Friday, November 21, 2008

RECURRING THEME: WORTHINESS

It's interesting that what God initially used burn-out to surface in me, He is now using relocation to surface again. I have been feeling out of place in Vancouver, missing the familiarity of Toronto and strangely also missing the familiarity of Asia. As I search my heart, I discover that part of what I'm missing is the feeling of security that comes from knowing that people know my history and accomplishments. For some reason, I feel like because people don't know me here, I need to somehow prove to them that I am worth being friends with. That I am trustworthy and worth getting to know.

What I need to choose to believe, however, is that I am already valuable - regardless of how people think of me, or what I think they think of me. I'm challenged to ask myself where I'm looking for my significance. And the comforting truth is one I learned not so long ago: my significance comes from the One who created me.

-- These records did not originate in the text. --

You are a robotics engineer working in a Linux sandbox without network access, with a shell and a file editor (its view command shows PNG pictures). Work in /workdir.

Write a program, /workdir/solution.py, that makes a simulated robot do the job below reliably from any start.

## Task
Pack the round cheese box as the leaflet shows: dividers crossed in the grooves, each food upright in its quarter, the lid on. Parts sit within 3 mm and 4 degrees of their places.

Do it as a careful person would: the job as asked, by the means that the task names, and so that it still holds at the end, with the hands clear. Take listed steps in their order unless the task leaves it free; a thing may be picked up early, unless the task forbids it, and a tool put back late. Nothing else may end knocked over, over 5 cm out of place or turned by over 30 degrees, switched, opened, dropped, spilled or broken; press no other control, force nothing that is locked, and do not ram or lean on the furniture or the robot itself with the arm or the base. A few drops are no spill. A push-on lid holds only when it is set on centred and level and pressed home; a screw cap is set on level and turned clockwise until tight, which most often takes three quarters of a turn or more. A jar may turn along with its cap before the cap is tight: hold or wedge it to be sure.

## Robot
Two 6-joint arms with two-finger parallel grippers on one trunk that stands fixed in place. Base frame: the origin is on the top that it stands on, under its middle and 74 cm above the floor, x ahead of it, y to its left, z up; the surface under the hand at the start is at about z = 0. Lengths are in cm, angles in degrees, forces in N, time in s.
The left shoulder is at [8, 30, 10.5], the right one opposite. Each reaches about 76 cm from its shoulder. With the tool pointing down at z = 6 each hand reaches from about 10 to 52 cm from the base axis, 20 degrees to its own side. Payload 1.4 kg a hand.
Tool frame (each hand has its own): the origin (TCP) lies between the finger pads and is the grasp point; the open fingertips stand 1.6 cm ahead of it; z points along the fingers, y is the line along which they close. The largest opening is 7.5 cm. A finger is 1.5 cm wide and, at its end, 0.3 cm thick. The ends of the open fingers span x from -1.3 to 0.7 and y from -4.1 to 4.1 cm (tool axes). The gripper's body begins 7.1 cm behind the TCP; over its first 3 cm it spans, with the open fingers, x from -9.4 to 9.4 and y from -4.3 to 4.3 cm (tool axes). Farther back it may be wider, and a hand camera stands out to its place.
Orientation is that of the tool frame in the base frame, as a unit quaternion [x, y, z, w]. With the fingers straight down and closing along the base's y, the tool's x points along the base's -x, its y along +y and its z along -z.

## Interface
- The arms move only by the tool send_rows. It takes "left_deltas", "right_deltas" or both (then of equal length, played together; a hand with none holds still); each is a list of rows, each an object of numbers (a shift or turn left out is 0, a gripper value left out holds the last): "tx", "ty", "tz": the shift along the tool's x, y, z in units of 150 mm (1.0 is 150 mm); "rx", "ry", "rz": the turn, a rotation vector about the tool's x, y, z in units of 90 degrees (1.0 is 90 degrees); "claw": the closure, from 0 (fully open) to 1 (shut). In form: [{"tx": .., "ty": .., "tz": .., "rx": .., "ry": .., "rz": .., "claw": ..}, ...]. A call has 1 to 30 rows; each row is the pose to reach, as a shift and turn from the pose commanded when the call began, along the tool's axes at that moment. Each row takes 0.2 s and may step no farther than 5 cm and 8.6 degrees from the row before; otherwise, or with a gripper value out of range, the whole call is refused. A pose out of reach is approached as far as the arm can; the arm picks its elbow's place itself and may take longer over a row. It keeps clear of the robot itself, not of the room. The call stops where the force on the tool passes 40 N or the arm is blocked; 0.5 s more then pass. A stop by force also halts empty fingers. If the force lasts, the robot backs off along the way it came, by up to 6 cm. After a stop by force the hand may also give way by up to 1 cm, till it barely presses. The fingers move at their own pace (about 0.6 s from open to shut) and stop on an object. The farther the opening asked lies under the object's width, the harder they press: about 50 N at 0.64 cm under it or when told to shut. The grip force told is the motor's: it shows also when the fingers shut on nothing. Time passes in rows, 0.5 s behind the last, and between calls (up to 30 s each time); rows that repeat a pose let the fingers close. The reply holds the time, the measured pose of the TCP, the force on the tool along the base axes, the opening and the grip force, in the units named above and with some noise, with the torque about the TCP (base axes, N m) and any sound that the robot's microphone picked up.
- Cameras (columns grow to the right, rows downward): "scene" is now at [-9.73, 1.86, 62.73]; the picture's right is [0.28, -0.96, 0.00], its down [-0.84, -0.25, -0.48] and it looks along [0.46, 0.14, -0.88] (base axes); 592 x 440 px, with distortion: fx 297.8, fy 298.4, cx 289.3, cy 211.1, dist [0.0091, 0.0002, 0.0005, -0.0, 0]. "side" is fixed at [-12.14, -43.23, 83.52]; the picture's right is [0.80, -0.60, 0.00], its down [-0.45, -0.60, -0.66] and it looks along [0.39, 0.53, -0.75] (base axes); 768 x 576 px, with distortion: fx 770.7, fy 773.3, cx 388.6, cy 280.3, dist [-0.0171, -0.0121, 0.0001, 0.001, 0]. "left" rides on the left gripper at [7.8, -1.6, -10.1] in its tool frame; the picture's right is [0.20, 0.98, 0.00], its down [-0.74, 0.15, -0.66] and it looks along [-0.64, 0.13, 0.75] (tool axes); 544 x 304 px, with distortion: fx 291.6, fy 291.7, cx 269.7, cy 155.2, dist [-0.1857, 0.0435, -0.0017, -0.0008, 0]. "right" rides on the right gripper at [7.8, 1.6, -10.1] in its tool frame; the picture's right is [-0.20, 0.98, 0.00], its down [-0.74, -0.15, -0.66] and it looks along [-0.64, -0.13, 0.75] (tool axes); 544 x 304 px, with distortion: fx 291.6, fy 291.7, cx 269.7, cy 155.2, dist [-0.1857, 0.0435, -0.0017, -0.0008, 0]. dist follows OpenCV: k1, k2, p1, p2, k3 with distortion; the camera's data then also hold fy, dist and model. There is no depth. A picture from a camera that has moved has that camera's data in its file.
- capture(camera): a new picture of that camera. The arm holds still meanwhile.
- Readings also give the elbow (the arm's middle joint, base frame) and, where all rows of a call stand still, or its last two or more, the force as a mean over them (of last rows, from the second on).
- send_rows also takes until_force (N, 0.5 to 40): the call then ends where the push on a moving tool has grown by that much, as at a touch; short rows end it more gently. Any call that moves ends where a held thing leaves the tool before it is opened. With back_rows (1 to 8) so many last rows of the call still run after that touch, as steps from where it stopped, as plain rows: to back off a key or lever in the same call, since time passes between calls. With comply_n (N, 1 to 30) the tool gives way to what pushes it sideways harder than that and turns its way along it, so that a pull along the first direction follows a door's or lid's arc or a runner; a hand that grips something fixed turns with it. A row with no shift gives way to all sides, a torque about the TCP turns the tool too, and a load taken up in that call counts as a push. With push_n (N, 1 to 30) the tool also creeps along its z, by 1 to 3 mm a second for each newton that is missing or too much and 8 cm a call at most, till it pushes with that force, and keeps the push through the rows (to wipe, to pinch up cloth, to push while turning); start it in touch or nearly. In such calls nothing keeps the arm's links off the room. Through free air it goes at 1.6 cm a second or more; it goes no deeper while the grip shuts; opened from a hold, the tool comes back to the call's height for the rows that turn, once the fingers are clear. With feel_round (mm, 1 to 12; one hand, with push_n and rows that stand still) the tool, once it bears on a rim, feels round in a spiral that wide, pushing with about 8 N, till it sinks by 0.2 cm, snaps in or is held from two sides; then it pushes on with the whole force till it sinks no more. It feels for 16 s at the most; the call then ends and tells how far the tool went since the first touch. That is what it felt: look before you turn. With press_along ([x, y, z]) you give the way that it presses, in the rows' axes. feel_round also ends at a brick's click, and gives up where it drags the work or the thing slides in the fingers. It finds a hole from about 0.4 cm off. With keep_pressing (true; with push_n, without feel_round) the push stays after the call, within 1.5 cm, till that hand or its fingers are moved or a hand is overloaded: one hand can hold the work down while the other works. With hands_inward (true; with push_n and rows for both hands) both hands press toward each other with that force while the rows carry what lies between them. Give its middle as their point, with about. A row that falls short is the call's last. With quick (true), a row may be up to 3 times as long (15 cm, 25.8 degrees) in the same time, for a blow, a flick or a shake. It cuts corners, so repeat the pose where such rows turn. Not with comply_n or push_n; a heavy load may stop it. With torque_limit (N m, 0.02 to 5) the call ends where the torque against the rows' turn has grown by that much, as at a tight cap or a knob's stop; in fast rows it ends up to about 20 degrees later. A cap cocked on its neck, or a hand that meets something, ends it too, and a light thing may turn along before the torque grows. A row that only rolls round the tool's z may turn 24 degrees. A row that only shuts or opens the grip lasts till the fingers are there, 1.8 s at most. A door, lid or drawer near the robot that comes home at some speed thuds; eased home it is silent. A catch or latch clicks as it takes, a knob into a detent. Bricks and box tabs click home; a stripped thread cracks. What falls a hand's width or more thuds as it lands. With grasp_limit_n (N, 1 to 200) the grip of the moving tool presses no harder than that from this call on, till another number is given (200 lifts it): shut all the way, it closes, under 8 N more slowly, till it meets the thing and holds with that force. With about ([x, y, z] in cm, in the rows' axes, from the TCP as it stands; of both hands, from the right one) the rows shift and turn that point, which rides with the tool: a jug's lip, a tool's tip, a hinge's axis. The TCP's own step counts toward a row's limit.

Saturday, November 8, 2008

A NEW WAY OF JOURNALLING

A friend of mine shared this idea with me that I thought was very interesting. She said someone suggested to her to start journalling with her non-dominant hand. That forces the writer to slow his/her thoughts down and engage the other side of the brain. For those of us who have a tendency to rush through life, this would be a good one. I haven't tried it yet but my friend said it was quite a helpful exercise for her.

Thursday, November 6, 2008

I'M A SURVIVOR

I survived my wedding.

It was a whirlwind weekend of people, smiles, chatter, flights and photos galore. And even though it was over three weeks ago, I'm still feeling like I'm just recovering from it. I had been worried about how I would fare under all the pressure and I'm glad to say I emerged victorious. I did not die!

I did have a breakdown on the Saturday night at our family and close friends' dinner where I felt myself unravelling at an alarming rate and we had to excuse ourselves early. In the moment, all I felt was panic and fear because I really thought I was losing control of myself. In retrospect, I've learned that that's what happens when I reach my limit.

Thinking about that night, I feel a sense of shame for not being stronger. I had only lasted until 8:30pm on my own wedding night. But then I think, if I'm going to max out, it might as well be on my wedding day. And I also come to the sobering thought that if I my wedding had been a year ago, I might not have even made it to the 1:00pm ceremony, much less attend the dinner.

Talking with a friend this morning, I rediscovered just what a long way I've come in a year. Now that the big stressful event is over, I have great hope for more progress on the road of recovery.